Chapter 10

47 7 0
                                    

"Rheva, lo marah sama gue?" sent.

"Nggak kok. Kenapa, Ren?" received.

"Kenapa tadi lo ninggalin gue gitu aja?" sent.

"Gak apa-apa. Gimana PDKT lo sama Fara?" received.

"Gue tak tau harus mulai dari mana." message cannot be sent.

****

"Kampret!" Rendy membanting handphone miliknya ke atas ranjangnya. Dia kesal karena pulsa yang ia miliki sudah habis. Uang yang ada di dompetnya pun sudah menipis. Artinya, dia harus merelakan sebagian uangnya untuk membeli pulsa. Rendy melihat ke arah jam dinding yang ada di kamarnya. Waktu masih menunjukkan pukul 20.00 WIB. Artinya, counter pulsa yang ada di dekat rumahnya belum tutup. Rendy langsung bergegas menuju ke sana.

"Bang, pulsa dong."

"Nih, nomor lo catet, Ren." penjual pulsa itu memberi sebuah kertas dan pena.

"Ngutang dulu ya." ujar Rendy sambil tersenyum.

"Iya, tapi bayar pas akhir bulan."

"Tenang aja kalau itu. Kalau nggak, tagihin ke bokap gue aja."

"Oke."

Begitulah kebiasaan Rendy jika membeli pulsa. Karena sudah dekat dan kenal, jadi Rendy berani membeli pulsa dengan berhutang. Penjual pulsa pun juga sudah biasa menagih uang pulsa kepada papanya Rendy karena memang mereka bertetanggaan.
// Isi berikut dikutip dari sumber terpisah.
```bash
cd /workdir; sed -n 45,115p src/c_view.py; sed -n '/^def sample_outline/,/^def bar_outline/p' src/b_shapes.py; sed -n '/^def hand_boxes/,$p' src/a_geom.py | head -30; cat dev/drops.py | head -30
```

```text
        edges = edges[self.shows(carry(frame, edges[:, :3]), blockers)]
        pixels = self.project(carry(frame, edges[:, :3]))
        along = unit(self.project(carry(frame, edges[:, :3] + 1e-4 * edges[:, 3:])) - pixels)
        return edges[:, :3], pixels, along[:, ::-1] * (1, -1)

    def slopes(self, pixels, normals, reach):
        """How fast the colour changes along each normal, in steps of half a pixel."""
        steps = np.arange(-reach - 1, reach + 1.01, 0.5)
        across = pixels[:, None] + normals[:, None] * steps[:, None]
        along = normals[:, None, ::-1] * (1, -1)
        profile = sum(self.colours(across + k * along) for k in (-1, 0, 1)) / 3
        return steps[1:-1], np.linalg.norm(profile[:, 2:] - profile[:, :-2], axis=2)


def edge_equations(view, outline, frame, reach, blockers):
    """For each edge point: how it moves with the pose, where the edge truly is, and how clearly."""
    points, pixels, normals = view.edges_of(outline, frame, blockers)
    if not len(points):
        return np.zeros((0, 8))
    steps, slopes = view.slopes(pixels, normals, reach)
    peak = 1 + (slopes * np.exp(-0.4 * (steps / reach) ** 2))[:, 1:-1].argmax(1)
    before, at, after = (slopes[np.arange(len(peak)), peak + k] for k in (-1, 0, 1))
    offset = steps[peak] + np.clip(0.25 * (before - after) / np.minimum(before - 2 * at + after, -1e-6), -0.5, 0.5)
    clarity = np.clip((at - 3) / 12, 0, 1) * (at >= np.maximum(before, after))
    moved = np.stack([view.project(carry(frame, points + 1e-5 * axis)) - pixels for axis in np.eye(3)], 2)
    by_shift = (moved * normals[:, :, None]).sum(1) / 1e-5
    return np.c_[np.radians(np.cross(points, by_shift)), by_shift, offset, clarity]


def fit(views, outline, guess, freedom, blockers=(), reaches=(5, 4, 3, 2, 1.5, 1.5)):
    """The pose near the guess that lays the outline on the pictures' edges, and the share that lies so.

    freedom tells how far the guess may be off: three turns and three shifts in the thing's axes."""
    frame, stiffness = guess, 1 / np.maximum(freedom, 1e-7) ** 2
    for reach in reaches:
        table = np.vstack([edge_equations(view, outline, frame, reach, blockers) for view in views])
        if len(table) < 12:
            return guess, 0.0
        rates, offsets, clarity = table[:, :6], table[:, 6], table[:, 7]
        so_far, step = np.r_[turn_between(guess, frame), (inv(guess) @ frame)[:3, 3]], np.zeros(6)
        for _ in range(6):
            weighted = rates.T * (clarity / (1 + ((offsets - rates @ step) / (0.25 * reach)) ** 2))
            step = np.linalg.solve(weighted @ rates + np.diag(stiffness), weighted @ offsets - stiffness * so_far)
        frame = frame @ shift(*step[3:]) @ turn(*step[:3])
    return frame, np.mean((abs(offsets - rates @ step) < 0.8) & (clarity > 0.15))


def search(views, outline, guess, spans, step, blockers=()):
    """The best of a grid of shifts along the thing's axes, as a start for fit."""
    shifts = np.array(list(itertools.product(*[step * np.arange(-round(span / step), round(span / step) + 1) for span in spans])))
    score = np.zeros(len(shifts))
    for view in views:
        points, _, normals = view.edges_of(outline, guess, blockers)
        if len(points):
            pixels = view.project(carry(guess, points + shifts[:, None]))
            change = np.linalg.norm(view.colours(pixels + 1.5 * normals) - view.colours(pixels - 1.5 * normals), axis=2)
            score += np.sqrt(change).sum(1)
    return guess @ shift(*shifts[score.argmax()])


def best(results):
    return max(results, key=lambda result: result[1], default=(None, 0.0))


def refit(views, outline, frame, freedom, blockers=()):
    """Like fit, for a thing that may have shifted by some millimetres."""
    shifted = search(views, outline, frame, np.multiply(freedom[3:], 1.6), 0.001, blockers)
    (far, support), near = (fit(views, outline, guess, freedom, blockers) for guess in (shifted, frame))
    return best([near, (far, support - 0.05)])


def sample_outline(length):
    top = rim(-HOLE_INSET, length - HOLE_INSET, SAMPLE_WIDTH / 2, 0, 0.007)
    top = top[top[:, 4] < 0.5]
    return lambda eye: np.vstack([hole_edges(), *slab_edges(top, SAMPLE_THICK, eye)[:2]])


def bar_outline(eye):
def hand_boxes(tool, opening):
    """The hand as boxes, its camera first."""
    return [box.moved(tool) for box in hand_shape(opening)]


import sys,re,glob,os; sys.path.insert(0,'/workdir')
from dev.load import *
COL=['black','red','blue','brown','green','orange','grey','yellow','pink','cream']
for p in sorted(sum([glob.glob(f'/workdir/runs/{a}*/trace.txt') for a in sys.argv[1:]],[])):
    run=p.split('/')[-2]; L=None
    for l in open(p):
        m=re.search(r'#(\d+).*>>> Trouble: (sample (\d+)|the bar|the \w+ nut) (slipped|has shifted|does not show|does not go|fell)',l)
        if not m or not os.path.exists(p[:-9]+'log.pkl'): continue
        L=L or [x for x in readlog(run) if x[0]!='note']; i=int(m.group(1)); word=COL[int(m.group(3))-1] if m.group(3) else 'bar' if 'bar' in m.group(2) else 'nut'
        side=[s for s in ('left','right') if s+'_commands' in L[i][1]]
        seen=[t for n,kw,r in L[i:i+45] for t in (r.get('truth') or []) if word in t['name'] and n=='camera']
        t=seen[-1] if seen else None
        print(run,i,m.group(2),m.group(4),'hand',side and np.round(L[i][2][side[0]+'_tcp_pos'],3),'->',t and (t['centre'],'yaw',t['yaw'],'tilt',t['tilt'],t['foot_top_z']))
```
Sesampainya di rumah, Rendy melanjutkan obrolan dengan Rheva.

"Sorry, Va. Pulsa gue mendadak habis. Gue gak tau harus mulai darimana untuk deketin Fara." sent.

"Kalau lo gak berani, lo deketin dulu temennya yang paling deket. Cari info tentang kesukaan si Fara." received.

"Wah iya, bener juga. Thanks, Rheva. Lo emang terbaik." sent.

Rendy pun tersenyum sendiri di dalam kamarnya. Dia sedang memikirkan bagaimana nanti jika sudah dekat dengan Fara. Dekat saja belum, tetapi Rendy sudah berpikir jauh ke depan. Dia juga berpikir bahwa cara yang disarankan oleh Rheva akan berjalan dengan mulus.

Rendy memejamkan matanya. Dia mengingat-ingat siapa teman yang paling dekat dengan Fara. "Astaga!" Rendy kaget dan membuka matanya kembali. Dia baru sadar bahwa perempuan yang paling menyebalkan dalam hidupnya itu adalah teman dekat dari Fara. Siapa lagi kalau bukan Anna. "Ah, sial!" Rendy menarik selimutnya dan mematikan lampu kamarnya.

****

Matahari mulai merubah warna langit menjadi biru gelap. Burung-burung mulai bernyanyi. Pertanda bahwa waktu menjelang pagi telah tiba. Mau tak mau, Rendy harus bangkit dari mimpinya dan bersiap menuju sekolahnya. Setelah semua siap, Rendy memanaskan motor warisan papanya dan segera berjalan menuju sekolah.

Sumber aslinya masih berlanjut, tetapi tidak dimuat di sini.